Consequences of A Plastic Free Chesterfield

Greg Hewitt is a campaigner and activist highlighting the concerns and environmental issues relating to the use of plastic. Last month Greg’s article ’One Man’s War on Plastic’ prompted local resident and chairman of National Flexible, Barry Twigg, to respond.


Barry’s company is the UK's largest distributor of polypropylene, laminates and special films, and after a career manufacturing plastic goods, he wanted to put the record straight about the virtues of this strong, innovative, robust and important material.


Barry said...

“I read last month’s article proposing ‘A Plastic Free Chesterfield’ with considerable interest and felt it may also be of interest to your readers to consider some of the consequences what would occur should we adopt the proposal of a Plastic Free Chesterfield. For example;


1. The NHS fight against the virus. The NHS is currently using circa 1 billion pieces per month of ‘single use plastic’ for gowns, masks, visors, gloves, shoe coverings, etc. No doubt the Royal Hospital is using its share and welcomes its weekly supplies. The Government has just placed an order for 28 billion more PPE items as demand Worldwide continues to grow.
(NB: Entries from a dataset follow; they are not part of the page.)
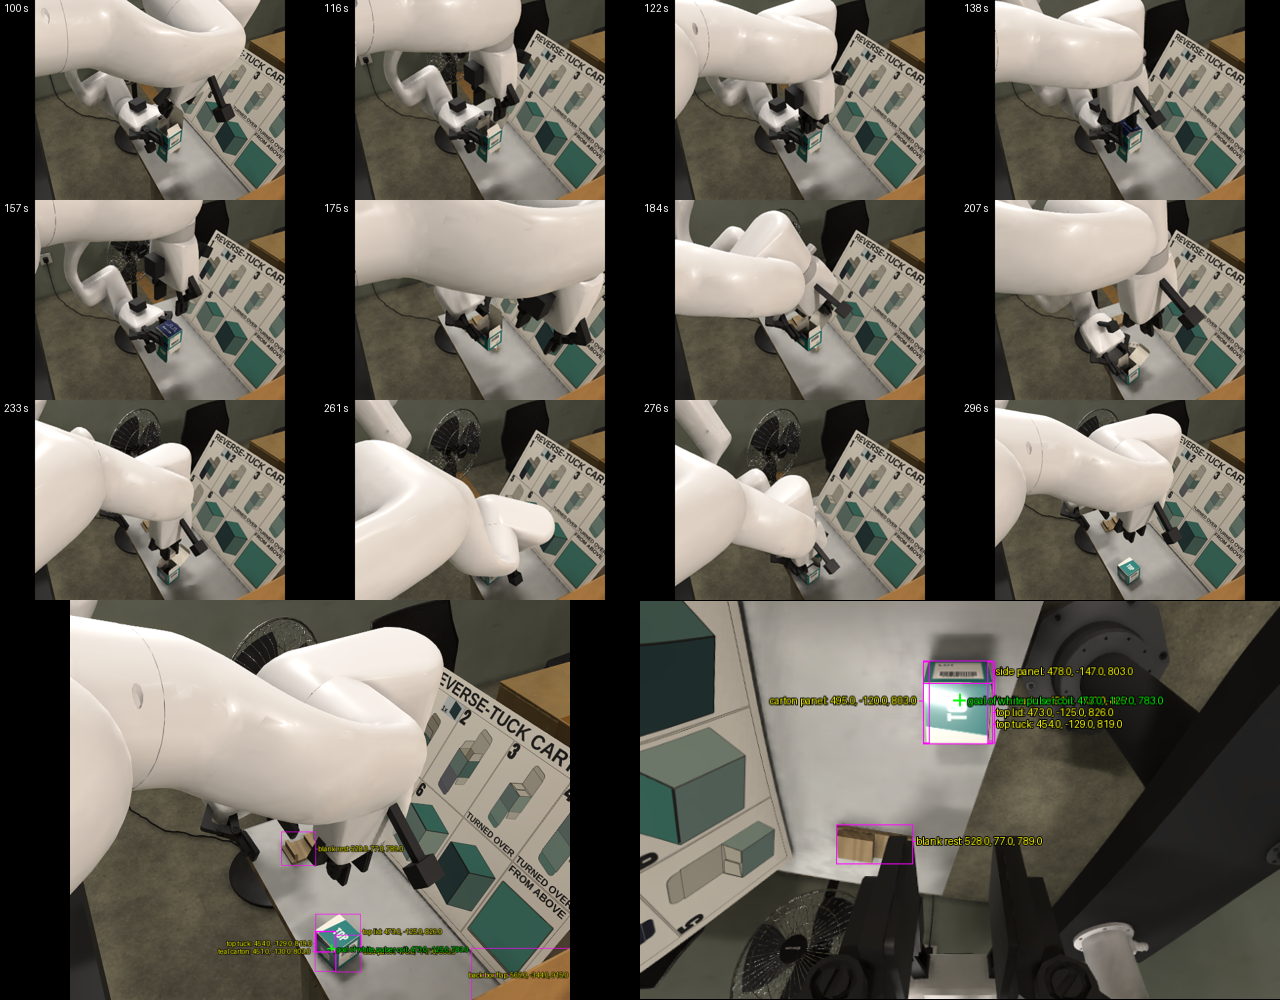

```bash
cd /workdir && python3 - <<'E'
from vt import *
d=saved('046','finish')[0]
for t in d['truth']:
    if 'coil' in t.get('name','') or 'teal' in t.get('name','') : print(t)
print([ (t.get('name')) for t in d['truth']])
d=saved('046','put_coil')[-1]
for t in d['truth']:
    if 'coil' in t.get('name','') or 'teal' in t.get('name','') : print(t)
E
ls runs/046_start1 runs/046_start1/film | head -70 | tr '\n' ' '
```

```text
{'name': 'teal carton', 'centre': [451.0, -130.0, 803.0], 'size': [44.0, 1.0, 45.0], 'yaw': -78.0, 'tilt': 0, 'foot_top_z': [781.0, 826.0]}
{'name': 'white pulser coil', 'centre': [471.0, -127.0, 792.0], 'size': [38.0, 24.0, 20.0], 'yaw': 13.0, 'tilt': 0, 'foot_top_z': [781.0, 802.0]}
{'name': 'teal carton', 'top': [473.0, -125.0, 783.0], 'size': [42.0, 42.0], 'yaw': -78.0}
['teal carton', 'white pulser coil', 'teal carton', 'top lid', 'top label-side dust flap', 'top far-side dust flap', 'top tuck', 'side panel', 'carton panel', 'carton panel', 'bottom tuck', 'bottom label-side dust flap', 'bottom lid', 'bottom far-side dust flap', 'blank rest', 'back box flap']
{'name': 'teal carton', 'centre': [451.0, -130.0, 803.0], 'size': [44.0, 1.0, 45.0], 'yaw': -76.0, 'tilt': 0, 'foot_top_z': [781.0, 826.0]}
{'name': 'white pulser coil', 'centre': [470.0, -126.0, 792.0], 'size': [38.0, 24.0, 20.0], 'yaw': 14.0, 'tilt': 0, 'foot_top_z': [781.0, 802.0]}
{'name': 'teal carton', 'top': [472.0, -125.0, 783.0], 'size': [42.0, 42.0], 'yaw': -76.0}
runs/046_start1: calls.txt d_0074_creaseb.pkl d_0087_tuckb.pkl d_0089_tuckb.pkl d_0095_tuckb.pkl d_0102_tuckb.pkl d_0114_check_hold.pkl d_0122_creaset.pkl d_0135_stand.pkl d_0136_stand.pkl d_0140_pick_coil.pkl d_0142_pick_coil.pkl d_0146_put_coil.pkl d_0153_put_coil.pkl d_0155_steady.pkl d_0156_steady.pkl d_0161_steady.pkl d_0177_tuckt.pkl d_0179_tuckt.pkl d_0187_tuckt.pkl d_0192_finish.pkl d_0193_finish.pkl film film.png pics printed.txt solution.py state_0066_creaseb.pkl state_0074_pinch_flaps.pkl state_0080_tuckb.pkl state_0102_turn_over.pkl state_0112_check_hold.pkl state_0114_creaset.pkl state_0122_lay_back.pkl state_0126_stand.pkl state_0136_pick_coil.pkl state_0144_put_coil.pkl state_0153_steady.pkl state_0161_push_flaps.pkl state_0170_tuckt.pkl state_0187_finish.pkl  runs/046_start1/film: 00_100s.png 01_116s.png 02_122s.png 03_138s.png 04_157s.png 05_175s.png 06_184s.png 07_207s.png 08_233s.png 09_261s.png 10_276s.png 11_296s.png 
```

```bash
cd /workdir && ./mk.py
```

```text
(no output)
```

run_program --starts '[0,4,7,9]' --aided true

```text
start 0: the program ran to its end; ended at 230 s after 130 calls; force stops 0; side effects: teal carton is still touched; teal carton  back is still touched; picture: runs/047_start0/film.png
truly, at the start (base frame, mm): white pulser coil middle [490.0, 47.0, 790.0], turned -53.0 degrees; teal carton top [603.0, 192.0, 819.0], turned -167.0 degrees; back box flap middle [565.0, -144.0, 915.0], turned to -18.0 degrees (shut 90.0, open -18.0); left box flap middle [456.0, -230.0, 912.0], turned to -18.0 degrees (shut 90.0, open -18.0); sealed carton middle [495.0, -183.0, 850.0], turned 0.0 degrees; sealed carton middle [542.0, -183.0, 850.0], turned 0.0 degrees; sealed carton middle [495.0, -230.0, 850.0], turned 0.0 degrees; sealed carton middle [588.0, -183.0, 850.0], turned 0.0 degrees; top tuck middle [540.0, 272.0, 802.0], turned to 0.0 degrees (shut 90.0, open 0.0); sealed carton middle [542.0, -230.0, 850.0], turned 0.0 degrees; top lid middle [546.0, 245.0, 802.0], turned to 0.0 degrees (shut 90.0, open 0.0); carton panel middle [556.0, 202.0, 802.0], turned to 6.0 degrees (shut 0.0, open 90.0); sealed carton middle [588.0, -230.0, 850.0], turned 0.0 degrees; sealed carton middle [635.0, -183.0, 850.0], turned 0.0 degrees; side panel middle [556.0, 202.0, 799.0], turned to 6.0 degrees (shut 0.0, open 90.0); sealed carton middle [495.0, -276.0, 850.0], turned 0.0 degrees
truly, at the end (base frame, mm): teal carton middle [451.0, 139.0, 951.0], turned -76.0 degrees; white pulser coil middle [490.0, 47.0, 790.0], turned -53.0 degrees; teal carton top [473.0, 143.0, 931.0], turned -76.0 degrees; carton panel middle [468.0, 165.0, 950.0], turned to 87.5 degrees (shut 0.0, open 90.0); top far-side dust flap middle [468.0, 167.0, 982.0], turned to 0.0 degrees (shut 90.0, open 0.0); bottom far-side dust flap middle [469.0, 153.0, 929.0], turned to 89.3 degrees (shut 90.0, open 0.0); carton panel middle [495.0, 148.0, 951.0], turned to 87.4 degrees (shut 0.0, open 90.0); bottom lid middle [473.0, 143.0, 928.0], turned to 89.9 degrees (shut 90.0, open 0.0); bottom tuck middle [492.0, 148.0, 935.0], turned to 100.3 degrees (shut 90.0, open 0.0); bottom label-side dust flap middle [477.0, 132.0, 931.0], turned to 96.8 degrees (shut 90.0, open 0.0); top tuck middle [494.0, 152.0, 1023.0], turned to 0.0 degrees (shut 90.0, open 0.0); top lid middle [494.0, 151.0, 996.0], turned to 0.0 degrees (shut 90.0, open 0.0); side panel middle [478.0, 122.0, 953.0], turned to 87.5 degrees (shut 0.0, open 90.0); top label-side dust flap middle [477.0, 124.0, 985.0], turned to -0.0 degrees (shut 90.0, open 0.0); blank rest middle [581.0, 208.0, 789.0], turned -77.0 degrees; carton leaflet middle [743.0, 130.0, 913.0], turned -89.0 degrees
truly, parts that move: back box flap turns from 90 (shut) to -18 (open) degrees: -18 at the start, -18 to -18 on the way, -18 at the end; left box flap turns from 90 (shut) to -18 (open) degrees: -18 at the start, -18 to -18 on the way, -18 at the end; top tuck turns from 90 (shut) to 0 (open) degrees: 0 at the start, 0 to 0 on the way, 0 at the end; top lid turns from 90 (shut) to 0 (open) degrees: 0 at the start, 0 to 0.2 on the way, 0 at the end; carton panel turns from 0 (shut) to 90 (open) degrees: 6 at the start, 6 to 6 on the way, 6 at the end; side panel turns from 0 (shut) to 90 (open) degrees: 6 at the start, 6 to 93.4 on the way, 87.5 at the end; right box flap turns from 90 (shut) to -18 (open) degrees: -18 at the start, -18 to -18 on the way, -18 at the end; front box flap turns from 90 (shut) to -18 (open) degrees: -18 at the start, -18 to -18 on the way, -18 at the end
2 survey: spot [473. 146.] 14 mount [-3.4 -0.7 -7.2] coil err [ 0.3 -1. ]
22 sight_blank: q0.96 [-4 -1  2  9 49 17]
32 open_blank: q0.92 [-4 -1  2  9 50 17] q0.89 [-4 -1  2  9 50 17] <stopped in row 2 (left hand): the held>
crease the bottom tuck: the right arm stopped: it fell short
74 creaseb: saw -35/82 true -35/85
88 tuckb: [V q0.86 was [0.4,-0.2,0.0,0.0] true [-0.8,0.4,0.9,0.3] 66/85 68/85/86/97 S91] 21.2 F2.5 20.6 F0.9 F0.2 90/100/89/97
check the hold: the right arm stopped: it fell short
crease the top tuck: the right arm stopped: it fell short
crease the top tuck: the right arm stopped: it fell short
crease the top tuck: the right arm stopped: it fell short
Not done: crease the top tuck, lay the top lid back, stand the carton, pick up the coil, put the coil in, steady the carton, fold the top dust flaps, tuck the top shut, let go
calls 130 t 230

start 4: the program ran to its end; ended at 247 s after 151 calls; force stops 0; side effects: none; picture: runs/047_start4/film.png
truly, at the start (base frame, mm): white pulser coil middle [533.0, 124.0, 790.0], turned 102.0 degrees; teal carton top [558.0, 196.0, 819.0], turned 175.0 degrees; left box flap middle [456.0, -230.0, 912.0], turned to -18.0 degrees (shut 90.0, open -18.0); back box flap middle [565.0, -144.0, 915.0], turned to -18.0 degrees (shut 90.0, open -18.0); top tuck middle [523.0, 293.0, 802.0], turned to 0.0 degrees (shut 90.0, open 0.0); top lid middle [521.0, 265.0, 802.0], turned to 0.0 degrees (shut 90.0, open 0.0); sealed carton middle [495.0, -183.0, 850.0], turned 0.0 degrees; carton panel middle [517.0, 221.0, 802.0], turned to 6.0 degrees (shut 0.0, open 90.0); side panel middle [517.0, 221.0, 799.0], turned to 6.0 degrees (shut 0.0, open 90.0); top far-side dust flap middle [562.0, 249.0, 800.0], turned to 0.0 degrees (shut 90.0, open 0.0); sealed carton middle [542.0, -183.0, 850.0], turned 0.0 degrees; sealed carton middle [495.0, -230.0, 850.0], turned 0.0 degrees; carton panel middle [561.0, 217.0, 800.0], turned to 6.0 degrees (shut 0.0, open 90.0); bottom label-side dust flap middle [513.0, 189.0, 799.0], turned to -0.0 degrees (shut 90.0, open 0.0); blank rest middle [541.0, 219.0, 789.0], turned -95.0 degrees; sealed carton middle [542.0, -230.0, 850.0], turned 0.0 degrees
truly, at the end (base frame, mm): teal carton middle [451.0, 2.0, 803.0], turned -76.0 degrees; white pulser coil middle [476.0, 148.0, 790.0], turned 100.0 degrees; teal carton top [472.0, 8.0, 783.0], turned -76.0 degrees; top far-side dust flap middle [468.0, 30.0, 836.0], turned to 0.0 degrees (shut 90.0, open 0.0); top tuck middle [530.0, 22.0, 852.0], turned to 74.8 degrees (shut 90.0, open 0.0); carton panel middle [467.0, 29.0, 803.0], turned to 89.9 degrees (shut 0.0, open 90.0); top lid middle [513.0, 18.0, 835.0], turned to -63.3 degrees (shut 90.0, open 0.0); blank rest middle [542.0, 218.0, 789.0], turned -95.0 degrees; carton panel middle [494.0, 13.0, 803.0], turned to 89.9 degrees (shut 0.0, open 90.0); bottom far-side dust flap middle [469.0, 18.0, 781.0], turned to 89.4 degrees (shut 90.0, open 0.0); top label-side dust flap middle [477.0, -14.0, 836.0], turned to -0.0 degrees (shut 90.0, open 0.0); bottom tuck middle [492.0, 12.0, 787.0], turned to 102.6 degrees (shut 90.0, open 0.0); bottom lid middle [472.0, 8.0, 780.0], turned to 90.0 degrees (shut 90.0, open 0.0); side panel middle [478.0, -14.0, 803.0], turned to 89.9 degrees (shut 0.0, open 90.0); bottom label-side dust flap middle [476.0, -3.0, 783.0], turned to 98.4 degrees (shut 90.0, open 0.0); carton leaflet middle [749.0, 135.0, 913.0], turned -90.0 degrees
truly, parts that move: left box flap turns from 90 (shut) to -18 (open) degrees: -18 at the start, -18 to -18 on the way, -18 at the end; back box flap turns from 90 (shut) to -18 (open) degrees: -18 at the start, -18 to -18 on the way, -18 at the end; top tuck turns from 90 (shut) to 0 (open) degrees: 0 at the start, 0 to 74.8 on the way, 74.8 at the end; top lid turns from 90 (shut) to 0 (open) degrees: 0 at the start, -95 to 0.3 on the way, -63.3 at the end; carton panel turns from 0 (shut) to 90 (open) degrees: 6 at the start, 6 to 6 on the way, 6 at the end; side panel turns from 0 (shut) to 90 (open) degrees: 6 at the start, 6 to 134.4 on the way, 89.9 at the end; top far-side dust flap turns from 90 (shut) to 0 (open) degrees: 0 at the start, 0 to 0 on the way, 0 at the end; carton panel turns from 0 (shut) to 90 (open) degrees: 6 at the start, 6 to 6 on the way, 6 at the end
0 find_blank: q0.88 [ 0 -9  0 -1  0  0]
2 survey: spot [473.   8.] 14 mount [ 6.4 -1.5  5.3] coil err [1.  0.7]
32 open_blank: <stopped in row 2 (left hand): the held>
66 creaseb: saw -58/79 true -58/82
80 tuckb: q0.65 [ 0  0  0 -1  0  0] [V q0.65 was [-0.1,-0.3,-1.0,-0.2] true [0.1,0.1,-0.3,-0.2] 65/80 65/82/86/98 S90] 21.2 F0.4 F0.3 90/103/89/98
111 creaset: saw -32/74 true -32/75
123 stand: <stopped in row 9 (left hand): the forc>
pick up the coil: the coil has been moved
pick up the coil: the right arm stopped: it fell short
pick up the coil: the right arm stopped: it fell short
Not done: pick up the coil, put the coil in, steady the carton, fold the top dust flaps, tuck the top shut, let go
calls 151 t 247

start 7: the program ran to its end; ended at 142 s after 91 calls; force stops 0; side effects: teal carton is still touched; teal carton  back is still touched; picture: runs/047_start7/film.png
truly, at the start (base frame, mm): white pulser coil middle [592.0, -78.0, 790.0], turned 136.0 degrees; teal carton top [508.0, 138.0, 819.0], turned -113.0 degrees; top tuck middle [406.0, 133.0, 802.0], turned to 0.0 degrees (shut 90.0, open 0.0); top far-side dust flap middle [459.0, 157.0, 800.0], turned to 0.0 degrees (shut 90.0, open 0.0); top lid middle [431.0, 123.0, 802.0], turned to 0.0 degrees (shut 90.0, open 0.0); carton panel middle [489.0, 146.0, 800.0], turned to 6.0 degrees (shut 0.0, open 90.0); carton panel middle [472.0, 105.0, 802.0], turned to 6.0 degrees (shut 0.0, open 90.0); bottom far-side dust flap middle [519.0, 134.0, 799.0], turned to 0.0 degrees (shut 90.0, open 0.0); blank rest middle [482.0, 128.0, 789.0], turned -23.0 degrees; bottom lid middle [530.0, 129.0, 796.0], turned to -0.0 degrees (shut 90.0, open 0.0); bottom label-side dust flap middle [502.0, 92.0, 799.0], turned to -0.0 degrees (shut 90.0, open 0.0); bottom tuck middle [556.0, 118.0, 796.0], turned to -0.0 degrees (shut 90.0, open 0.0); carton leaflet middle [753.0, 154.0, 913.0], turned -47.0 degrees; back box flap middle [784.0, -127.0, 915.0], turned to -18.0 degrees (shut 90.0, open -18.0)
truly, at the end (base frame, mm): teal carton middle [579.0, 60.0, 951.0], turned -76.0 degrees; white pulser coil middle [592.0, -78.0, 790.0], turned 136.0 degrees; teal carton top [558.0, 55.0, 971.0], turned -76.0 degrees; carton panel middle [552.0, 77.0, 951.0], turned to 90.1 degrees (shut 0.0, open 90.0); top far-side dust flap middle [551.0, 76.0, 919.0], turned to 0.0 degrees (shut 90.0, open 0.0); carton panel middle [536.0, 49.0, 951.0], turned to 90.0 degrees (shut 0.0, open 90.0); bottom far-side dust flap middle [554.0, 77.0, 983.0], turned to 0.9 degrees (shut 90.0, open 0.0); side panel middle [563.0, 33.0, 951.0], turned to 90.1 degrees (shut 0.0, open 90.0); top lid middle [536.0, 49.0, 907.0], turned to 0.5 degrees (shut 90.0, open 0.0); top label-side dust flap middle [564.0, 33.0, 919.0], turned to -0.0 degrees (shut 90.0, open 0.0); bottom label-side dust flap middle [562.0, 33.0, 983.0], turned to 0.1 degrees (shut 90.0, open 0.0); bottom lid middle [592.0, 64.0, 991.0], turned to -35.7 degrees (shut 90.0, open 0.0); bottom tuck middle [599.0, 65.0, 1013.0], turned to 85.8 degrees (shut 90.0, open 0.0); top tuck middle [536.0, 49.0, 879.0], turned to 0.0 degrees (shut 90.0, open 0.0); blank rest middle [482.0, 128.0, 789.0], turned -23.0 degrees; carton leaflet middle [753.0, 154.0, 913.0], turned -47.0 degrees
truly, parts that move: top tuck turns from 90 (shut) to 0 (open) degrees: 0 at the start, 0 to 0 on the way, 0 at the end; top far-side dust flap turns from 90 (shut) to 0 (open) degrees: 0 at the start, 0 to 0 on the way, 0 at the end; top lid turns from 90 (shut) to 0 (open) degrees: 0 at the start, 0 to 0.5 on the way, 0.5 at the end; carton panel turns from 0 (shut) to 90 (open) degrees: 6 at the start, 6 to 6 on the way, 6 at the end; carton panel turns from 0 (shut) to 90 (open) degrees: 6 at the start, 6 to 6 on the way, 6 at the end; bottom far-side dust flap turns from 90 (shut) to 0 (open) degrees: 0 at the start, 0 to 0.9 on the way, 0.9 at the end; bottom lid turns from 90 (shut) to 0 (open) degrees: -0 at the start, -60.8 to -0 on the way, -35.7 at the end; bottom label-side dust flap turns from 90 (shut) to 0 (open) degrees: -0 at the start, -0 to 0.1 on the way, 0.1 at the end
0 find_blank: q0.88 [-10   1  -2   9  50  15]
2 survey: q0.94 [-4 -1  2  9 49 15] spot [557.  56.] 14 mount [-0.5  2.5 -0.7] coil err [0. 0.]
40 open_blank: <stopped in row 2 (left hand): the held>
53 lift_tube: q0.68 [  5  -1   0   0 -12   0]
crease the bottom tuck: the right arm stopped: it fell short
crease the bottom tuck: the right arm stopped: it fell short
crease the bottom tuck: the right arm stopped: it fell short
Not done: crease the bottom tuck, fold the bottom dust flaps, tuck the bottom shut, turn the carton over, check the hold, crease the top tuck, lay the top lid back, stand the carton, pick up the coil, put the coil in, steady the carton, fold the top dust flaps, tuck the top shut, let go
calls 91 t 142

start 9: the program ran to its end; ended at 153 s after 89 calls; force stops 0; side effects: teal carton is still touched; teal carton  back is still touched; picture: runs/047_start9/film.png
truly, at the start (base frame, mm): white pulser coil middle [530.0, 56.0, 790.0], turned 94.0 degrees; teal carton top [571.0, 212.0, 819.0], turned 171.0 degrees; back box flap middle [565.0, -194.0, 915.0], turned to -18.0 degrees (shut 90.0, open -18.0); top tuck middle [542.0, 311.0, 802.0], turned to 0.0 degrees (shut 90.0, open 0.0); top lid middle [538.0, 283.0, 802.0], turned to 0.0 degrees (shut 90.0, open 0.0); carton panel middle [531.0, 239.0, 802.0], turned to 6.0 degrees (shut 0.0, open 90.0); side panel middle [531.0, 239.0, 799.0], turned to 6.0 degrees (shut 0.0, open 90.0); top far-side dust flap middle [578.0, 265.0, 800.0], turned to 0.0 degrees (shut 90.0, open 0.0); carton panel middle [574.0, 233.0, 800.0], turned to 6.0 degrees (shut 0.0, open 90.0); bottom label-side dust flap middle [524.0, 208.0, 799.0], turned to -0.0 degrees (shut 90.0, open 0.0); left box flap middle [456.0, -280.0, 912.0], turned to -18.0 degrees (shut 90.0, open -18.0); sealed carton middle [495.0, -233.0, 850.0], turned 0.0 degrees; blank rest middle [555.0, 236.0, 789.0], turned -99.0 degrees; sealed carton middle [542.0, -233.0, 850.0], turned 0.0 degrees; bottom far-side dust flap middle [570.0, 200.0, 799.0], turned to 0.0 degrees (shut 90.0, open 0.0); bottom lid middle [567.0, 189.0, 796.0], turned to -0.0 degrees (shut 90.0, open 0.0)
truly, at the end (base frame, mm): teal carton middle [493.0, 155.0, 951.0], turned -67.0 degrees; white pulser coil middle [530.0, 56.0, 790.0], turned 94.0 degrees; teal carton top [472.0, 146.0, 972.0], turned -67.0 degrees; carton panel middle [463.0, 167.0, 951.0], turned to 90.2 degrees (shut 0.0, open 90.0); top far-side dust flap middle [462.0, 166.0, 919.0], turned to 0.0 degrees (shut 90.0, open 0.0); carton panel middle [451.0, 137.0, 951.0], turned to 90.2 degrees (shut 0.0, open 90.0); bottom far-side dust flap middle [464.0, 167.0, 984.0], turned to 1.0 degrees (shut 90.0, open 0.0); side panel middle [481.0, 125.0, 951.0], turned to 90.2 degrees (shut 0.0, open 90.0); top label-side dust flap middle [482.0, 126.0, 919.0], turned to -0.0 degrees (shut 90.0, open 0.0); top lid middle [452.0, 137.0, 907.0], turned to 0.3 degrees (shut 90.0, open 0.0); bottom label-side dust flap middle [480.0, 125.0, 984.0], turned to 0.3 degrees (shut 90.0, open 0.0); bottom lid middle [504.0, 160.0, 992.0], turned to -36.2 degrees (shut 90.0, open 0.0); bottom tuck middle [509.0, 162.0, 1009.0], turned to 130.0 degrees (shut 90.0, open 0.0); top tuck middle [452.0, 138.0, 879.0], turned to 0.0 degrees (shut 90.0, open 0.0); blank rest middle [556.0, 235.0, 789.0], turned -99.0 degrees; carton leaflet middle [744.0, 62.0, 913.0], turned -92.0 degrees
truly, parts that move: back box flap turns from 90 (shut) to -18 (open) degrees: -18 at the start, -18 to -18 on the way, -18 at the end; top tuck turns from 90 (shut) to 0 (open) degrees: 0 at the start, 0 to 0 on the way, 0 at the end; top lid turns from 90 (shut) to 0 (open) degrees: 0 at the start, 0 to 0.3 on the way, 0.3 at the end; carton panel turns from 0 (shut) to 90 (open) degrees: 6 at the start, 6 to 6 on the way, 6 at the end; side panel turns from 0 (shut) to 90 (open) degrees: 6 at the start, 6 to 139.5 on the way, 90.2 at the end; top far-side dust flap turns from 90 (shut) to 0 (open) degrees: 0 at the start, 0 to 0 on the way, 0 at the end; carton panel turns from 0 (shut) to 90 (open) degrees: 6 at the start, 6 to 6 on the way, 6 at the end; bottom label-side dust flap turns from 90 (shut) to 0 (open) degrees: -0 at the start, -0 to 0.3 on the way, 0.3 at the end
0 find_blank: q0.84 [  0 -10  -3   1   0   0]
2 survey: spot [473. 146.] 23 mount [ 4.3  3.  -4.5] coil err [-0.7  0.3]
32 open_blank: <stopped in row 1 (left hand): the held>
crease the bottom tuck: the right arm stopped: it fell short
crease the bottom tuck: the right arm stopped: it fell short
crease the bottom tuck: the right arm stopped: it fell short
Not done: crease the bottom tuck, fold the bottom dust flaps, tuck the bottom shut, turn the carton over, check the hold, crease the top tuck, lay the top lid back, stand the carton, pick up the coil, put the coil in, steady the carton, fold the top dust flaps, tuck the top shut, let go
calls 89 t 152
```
2. Pharmaceuticals. In the UK, some 30 million people per day take tablets, add to this the millions of creams, salves, ointments and medicines, all of which come in ‘single use plastic’. These figures give just some appreciation of how much our sick and elderly rely on the safe storage and portion control of single use plastic for their medication.


3. Food Waste. Food waste is estimated to be the World's third highest contributor to global warming. China and USA being numbers 1 & 2. This is due to methane gas emissions which are 10 x more toxic than CO2 in our atmosphere. Underdeveloped nations waste up to 50% of all food produced as it is not packed due to lack of packaging in handling, storage and distribution. The UK food lost is below 10% in manufacture, distribution, storage and sale, this difference is primarily due to Single Use Plastic packaging of virtually all our perishable food. One good example is the shelf life of a cut cucumber. Unwrapped, this is 3 days, plastic wrapped it is 14 days.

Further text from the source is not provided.